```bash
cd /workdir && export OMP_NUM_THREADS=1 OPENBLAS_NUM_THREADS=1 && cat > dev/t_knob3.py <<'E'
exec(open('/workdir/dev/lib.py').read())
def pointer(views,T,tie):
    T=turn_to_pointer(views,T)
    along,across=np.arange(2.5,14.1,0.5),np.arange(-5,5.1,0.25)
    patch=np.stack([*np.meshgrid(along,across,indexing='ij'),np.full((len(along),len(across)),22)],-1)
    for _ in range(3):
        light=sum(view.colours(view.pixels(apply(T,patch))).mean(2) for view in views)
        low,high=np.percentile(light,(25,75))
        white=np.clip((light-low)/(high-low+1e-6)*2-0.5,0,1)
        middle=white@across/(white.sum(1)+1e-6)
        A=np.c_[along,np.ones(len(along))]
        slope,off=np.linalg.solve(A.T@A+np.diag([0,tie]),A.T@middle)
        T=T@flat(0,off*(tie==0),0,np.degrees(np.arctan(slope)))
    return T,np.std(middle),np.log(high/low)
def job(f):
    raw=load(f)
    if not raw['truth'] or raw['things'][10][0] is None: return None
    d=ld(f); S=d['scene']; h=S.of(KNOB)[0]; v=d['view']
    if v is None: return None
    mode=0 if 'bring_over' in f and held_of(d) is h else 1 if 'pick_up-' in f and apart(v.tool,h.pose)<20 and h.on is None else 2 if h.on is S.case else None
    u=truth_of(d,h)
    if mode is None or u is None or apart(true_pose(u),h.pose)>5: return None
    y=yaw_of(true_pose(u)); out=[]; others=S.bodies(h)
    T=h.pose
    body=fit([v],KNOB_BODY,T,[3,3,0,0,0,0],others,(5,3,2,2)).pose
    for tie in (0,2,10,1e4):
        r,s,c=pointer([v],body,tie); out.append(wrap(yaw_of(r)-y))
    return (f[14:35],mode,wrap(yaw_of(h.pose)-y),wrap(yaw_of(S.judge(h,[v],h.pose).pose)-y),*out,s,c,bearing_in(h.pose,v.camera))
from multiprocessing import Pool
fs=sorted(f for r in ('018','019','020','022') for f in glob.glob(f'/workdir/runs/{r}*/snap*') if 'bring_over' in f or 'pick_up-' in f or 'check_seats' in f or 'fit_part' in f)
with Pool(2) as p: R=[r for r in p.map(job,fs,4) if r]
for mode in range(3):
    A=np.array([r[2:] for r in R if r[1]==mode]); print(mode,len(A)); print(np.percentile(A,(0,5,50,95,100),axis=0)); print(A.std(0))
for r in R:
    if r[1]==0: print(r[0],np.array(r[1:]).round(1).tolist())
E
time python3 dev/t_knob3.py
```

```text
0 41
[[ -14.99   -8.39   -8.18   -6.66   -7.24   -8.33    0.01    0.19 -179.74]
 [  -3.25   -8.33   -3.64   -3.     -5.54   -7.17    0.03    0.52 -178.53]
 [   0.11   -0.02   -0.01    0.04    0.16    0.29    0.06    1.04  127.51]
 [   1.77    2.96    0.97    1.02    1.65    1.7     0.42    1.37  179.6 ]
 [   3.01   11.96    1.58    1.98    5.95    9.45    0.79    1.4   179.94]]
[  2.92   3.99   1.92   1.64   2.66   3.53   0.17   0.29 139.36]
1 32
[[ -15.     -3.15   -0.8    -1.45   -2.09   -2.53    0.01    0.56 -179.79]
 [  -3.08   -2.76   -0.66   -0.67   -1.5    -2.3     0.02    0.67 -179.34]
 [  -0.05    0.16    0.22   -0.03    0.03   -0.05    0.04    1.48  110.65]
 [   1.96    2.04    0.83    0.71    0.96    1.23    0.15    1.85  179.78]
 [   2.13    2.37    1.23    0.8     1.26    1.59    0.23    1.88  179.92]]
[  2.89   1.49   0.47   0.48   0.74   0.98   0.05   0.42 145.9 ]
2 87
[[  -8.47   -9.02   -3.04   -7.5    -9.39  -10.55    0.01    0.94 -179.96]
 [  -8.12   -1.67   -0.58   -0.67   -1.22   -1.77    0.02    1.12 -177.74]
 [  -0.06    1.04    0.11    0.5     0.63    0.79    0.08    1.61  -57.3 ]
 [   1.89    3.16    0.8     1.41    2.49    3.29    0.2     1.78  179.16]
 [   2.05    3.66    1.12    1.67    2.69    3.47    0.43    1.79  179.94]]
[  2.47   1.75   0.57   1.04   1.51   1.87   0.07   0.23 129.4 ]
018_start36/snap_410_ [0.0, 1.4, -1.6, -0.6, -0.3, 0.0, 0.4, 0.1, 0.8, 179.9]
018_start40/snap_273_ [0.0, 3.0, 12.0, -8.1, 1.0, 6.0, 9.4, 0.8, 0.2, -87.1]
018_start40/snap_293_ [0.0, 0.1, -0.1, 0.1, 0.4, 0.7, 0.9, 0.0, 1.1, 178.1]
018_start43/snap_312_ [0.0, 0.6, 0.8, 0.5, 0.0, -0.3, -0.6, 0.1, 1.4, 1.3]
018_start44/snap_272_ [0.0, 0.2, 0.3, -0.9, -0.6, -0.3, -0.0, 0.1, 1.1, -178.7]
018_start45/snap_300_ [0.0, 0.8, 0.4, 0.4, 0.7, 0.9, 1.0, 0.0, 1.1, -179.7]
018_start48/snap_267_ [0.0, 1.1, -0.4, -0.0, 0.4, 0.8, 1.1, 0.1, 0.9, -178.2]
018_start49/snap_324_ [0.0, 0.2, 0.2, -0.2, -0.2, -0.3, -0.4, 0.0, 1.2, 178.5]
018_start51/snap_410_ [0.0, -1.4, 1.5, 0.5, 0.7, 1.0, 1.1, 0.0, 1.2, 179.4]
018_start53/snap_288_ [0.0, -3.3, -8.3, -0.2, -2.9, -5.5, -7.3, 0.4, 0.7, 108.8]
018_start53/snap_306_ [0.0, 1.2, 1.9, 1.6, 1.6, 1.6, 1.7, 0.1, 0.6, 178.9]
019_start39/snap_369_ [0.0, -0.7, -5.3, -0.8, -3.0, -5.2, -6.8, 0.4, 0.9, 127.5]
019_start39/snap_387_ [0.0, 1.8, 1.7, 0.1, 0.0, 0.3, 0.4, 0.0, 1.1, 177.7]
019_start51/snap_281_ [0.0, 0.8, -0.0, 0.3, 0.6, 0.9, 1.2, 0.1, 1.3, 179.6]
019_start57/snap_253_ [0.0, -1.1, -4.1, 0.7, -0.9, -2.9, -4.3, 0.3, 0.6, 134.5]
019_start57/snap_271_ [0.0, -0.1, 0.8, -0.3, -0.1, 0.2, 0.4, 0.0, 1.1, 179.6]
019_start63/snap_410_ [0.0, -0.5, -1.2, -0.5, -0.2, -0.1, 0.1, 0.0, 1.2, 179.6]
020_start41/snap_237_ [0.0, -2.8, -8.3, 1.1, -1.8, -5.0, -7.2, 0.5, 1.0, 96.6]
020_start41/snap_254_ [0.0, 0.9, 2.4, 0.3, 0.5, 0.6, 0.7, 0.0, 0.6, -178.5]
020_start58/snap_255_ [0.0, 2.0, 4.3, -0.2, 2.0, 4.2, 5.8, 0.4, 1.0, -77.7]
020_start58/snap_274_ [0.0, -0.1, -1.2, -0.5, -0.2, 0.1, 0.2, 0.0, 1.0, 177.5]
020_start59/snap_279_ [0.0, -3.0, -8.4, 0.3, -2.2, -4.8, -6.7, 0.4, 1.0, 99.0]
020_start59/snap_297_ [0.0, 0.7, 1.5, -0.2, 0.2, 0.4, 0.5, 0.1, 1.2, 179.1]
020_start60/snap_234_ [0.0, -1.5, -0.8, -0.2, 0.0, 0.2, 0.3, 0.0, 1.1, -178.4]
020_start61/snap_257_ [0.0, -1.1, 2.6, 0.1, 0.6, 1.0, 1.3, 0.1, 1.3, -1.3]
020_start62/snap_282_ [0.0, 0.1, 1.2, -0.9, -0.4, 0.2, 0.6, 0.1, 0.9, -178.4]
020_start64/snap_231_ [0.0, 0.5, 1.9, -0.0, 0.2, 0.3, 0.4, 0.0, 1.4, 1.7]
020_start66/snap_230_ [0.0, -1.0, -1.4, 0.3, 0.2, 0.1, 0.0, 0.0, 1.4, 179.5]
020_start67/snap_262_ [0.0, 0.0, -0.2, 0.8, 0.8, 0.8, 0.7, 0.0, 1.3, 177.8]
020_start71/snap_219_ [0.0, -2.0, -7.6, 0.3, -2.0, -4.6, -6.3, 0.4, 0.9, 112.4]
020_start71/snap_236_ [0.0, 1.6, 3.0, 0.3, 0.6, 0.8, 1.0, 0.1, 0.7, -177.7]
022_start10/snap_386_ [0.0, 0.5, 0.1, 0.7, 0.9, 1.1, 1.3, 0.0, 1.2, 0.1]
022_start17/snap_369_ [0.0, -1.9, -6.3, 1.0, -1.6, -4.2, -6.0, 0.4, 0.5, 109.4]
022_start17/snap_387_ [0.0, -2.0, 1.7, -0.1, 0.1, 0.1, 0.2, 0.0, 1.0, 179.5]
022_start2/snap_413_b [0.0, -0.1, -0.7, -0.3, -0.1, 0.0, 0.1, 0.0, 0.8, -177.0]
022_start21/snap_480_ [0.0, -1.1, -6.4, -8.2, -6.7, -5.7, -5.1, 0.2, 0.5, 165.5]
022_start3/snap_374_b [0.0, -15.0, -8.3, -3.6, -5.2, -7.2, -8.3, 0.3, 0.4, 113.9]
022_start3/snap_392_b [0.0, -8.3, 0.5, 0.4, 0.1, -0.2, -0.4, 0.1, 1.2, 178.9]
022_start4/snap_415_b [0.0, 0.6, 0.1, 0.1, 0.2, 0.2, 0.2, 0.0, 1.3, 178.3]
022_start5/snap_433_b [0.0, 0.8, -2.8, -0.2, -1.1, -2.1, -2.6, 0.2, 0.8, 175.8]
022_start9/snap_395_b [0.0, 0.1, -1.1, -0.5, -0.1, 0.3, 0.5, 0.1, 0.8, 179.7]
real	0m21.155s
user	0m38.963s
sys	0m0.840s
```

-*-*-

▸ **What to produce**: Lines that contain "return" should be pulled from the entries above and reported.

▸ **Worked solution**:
    return T,np.std(middle),np.log(high/low)
    if not raw['truth'] or raw['things'][10][0] is None: return None
    if v is None: return None
    if mode is None or u is None or apart(true_pose(u),h.pose)>5: return None
    return (f[14:35],mode,wrap(yaw_of(h.pose)-y),wrap(yaw_of(S.judge(h,[v],h.pose).pose)-y),*out,s,c,bearing_in(h.pose,v.camera))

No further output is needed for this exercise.